Он проснулся, все еще не понимая, что лежит в своей постели. Перед глазами чернели дужки вокруг радужек ярких глаз. Пухлые губы заволокло туманом, простая ткань сарафана сгорела в сознании. Его нутро горело, и Павел перевернулся на бок, желая провести в кровати еще несколько часов. Он отбросил в сторону одеяло и опустил руку вниз, но его взгляд выхватил в темноте горящие зеленым цифры на электронных часах. До яростного сигнала будильника оставалось две минуты.
Павел проворно подскочил и отключил будильник — хуже его звука в мире не было ничего. Перед глазами расплывались по углам остатки сна. Последними исчезли черные дужки.
«У карих глаз не бывает таких ярких дужек, — думал Павел, перебираясь через тумбу. — Сразу нужно было понять, что это сон, и приняться за дело».
Он вывалился в коридор, сделал шаг и оказался в ванной. Холодный душ, наспех зажаренная глазунья, на часах 5:47. Он трижды провернул ключ в замке и замер перед кнопкой лифта, сверля глазами часы на запястье. 6:01. Павел нажал на кнопку вызова, а по телу пронеслась волна воспоминаний из сна, будто дежавю. Всегда как по часам, думал он, вжимаясь пальцами в металлическую облицовку у дверей лифта.
«Просто будь там…».
Двери раскрылись.
Лифт — место уединенное. Было даже как-то услышано мнение, что лифт — место более уединенное, чем уборная. Мы не любим встречать в лифте соседей. К курьерам относимся с бóльшим снисхождением, но все равно предпочли бы проделывать свой путь в несколько этажей в одиночку.
Двери лифта распахнулись, озарив лицо Павла слабым светом.

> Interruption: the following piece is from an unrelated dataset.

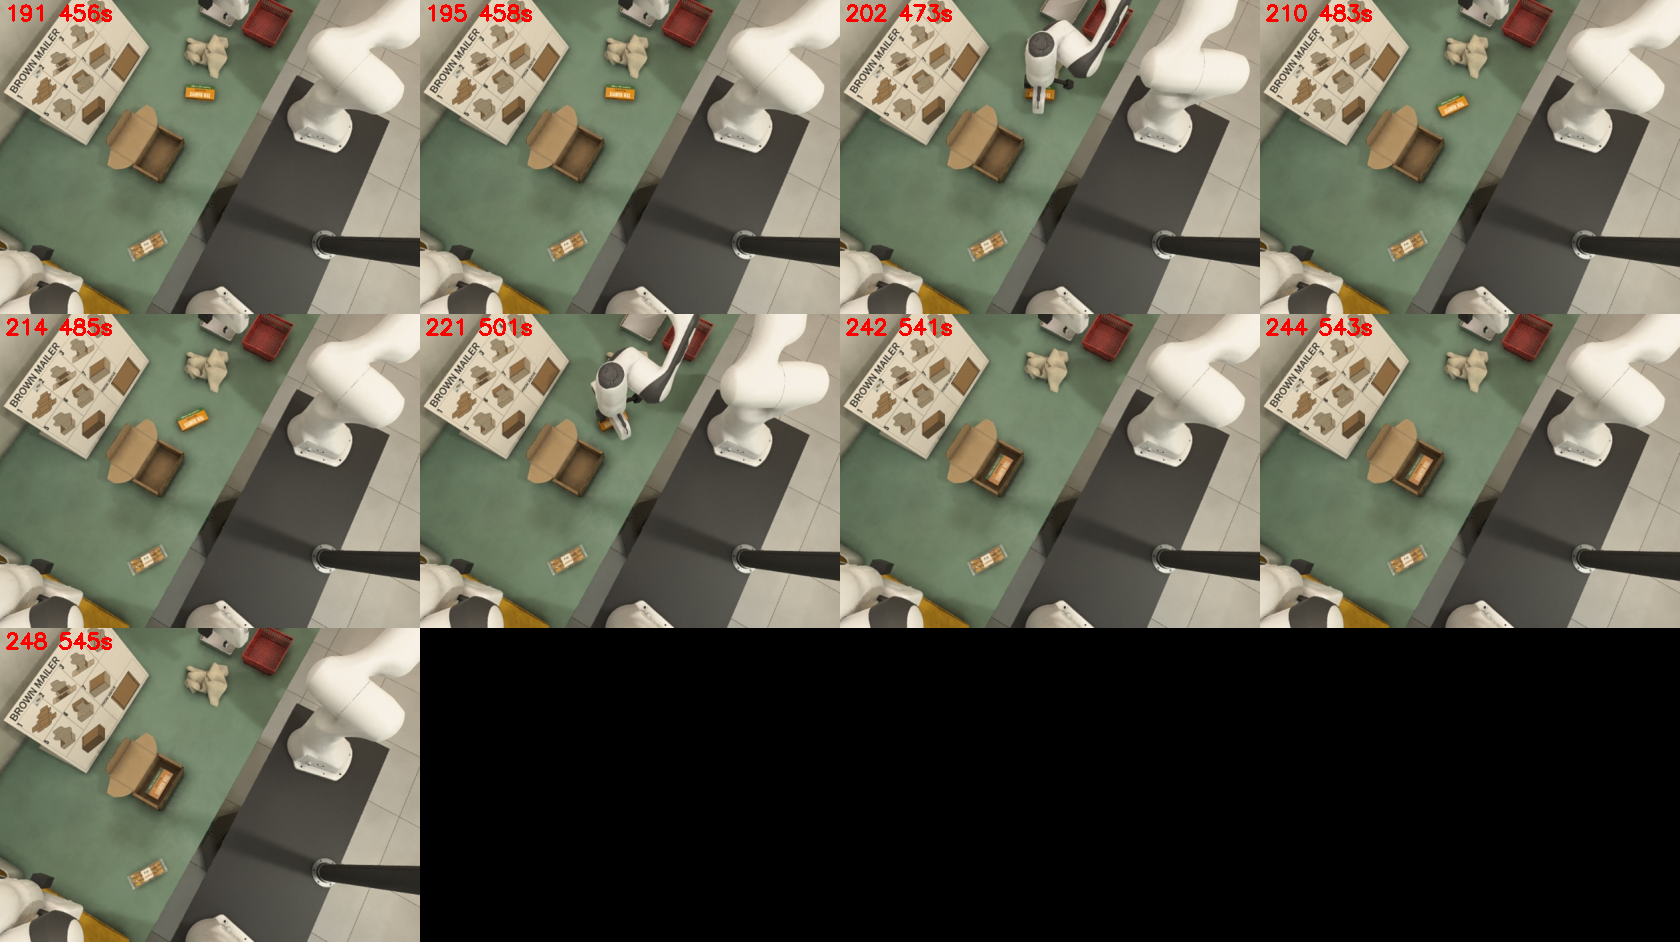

Тусклый и чуть подрагивающий из-за плохо вкрученной лампочки, он все же был светлее догорающего светильника на лестничной клетке. Девушка стояла в углу кабины, уставившись в экран смартфона. От экрана, к слову, света было больше, чем от лампочки в кабине и от исчезающего света в светильнике над дверями квартир. Девушка бегло подняла взгляд и снова уставилась в экран. Павел вошел в кабину лифта, не выпуская из виду ее лицо. Когда двери с грохотом захлопнулись, а где-то над головой заскрипел трос, Павел пробежал глазами по всему ее телу, пытаясь вспомнить его во сне. Теперь сарафан, что он видел часом раньше, казался пощечиной. На девушке была белая футболка, любовно облегающая ее грудь и плоский живот, без единого узора, куда там розовой клетке. Не было видно ни одного «опознавательного знака», но зоркий глаз Павла легко узнал «Chanel», брюки, того же бренда, обтягивали стройные ноги черной, угольной тканью.
«Как же ты мог увидеть на этом лощеном теле задрипанный сарафан?» — усмехнулся про себя Павел.
Каждый день — новый гардероб. За последний месяц Павел ни разу не видел хотя бы одной повторяющейся детали из него.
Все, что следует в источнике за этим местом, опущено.